Ponette: February 17 at 12:30, 4, and 7:30 p.m.

The 90s saw Doillon continue to turn out fine work in semi-obscurity—including one of his very best, 1993's Le jeune Werther (The Young Werther), sadly not included in this series. Unexpectedly, he had his only substantial international success in 1996 with this impressive account of a four-year-old girl's attempt to cope with the death of her mother. Many viewers have assumed that young Victoire Thivisol must have actually believed herself orphaned to give such a convincing performance, but Doillon assures us that the youngster was able to grasp the concept of acting.

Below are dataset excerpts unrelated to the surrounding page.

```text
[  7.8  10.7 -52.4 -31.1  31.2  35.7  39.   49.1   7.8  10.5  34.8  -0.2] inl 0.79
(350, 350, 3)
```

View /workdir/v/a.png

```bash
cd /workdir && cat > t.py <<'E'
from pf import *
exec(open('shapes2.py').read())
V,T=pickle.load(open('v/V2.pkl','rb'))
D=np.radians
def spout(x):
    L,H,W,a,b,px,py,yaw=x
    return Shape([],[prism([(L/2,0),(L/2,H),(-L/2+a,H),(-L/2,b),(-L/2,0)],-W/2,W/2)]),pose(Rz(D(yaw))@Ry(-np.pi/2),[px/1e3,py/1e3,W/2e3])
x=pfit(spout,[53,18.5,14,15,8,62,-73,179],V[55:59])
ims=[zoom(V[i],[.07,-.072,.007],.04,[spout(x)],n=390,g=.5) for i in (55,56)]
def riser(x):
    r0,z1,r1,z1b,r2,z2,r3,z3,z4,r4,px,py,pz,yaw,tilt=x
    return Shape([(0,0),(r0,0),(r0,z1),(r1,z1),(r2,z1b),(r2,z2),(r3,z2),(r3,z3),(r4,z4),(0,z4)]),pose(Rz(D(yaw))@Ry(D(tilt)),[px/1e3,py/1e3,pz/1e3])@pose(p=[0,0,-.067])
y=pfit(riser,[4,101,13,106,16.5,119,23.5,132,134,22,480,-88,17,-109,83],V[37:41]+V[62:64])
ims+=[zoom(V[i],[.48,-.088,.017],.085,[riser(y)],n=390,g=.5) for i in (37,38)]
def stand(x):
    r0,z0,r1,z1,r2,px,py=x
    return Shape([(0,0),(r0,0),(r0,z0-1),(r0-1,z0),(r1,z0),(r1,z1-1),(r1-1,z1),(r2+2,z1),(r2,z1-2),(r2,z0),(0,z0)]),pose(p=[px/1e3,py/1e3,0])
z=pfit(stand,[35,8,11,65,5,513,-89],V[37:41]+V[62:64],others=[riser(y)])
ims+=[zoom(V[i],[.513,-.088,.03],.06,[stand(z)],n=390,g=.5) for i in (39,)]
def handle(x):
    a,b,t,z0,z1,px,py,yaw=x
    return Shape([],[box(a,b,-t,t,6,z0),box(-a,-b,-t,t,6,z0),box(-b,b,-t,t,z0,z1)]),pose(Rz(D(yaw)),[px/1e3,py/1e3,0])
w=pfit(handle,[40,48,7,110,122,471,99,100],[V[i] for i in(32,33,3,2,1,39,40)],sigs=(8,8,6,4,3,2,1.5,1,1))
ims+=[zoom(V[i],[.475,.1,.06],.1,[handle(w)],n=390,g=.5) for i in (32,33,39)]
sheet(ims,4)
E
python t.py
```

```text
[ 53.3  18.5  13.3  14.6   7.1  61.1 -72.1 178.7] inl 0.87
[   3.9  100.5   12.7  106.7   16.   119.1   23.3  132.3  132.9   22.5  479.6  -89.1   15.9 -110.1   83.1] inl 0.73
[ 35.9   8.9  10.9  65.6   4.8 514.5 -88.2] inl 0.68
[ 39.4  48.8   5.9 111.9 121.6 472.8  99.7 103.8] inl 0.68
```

Raja: March 31 at 12:30, 4, and 7:30 p.m.

Though he has not yet duplicated the art-house success of Ponette, Doillon has been able to obtain brief runs in US theaters for every other film since then—including this remarkable 2003 drama, possibly his greatest work. If Doillon has shown more interest in family dynamics than in the large-scale political ideas that first motivated him, Raja shows him capable of integrating political ideas so deeply into style and story structure that the willful breakdowns and gaps in his narrative seem inevitable in retrospect. Other than Ponette, Raja is the only film in this series available on DVD in the US.

Le premier venu (Just Anybody): March 3 at 12:30, 4, and 7 p.m., with Doillon appearing at the 7 p.m. screening

Doillon's 2008 drama, his most recent film at the time of writing, pushes his taste for narrative abstraction to its furthest extreme, so that the naturalism of the performances and the ambience is a challenging match for the allegorical, anti-psychological story. Starring Gérald Thomassin, the now-grown-up protagonist of Le petit criminel, Le premier venu has not yet had a theatrical run in New York, having screened only one night at BAM in November 2008.